Alea sontak menarik tubuh Narendra. Menjajah posisinya yang berdiri dekat dengan penjual burger.
"Mas, dia pesen apa?" tanya Alea pada penjual burger sembari mengarahkan telunjuknya pada Narendra.
"Burger, Mbak."
"Berapa?"
"Apanya, Mbak? Harganya apa jumlahnya?"
"Ya jumlahnya lah! Masa saya nanyain harga pakai 'berapa'? Ya 'how much' lah, Mas!" ledak Alea. Aku menahan gelak tatkala melihat ekspresi penjual burger yang berubah keder setelah menyadari bahwa sosok di depannya adalah nenek sihir berwujud cewek cakep.
"Satu aja, Mbak," sahut si penjual burger takut-takut.
"Burgernya pedas," sahut Alea cepat.
"Punya mas-nya?"
"Emang ada yang pesen burger lagi selain dia?" tukas Alea jutek.
"Nggak ada sih, Mbak. Kalau mas satunya pesan kebab, Mbak."
"Ya udah. Berarti bikinin burger yang pedas buat cowok tengil ini."
"Iya, Mbak."
"Le, aku kan nggak suka pedas?" protes Narendra pada Alea yang seenak hati mengubah pesanannya.
"Ya udah! Itu buat aku dong."
"Terus punyaku?"
"Kamu pesan lagi."
"Kenapa nggak kamu aja yang pesan satu?"
"Buat kamu? Kenapa aku harus pesenin burger buat kamu? Enak aja! Kamu kan cowoknya. Harusnya kamu dong yang beliin burger buat aku."
"Kok bawa-bawa gender sih? Apa kabar sama emansipasi?"
"Emansipasi kabarnya baik," Alea melengos.
"Oke, aku akan bayarin burger punyamu. Tapi yang itu buat aku. Kamu pesen yang baru." Kulihat Narendra dengan segenap jiwa raga mencoba menahan sabar demi menghadapi sikap Alea yang menjengkelkan.
"Yah, gimana dong? Kan udah terlanjut dibikinin masnya yang pedes. Kalau gitu, kamu aja yang pesan baru ya."
"Belum dikasih pedes kok, Mbak."
Alea melotot pada penjual burger.
"Tuh kan! Berarti yang itu buat aku aja. Kamu pesen lagi."
"Ya nggak bisa gitu dong! Ribet amat sih ketimbang pesen doang coba!"
Narendra memautkan bibir lalu mendengus keras-keras.
"Kalau gitu kamu minggir.

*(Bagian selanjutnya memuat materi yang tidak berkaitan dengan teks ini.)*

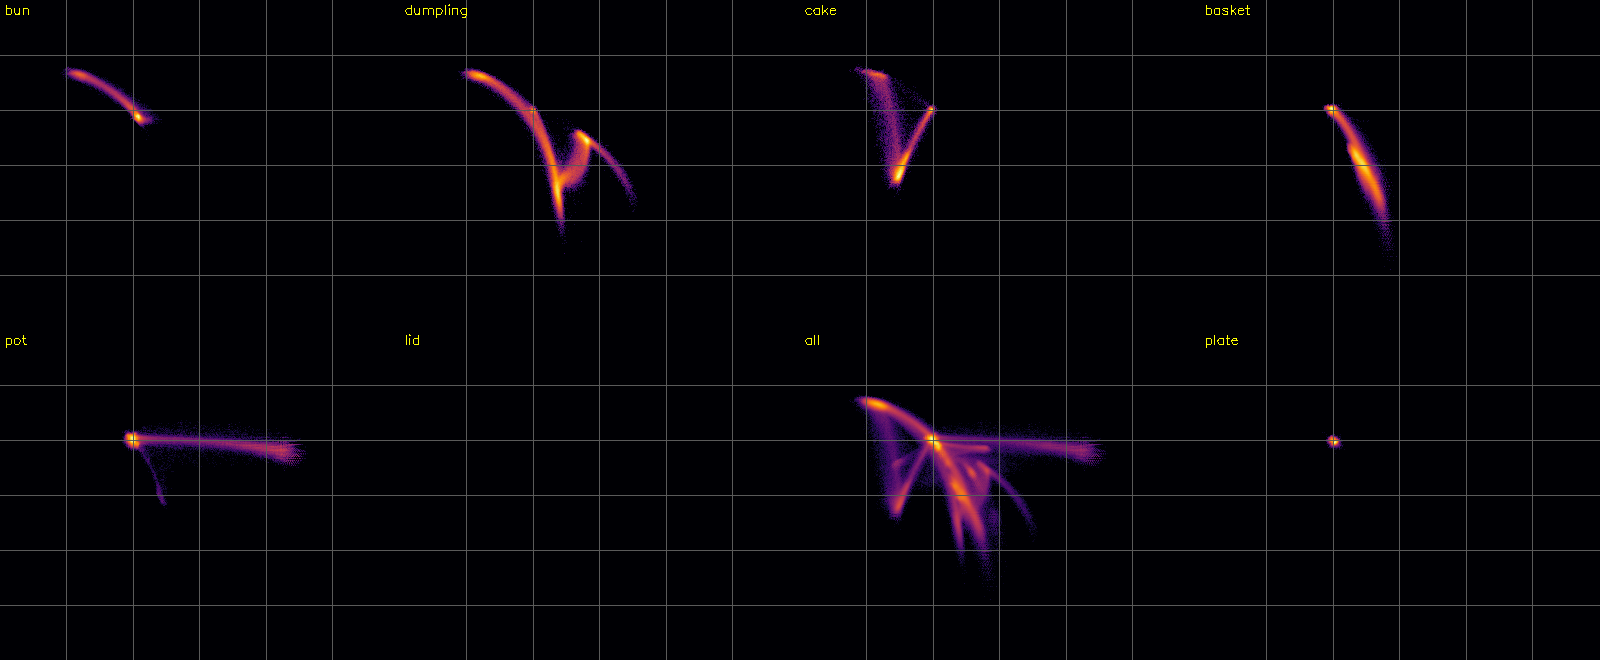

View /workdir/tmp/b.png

Aku mau pesen."
"Dari situ kan bisa? Nggak sampe semeter juga. Kamu bisik-bisik aja kedengeran kok sam masnya."
"Bisik-bisik gimana?"
"Ya bisik-bisik. Dengan suara halus dan pelan kayak puteri keraton, 'Mas, mas. Saya pesen burger ya satu. Nggak pake pedes. Gampang kan?"
"Oke, Mbak!" sahut si penjual burger.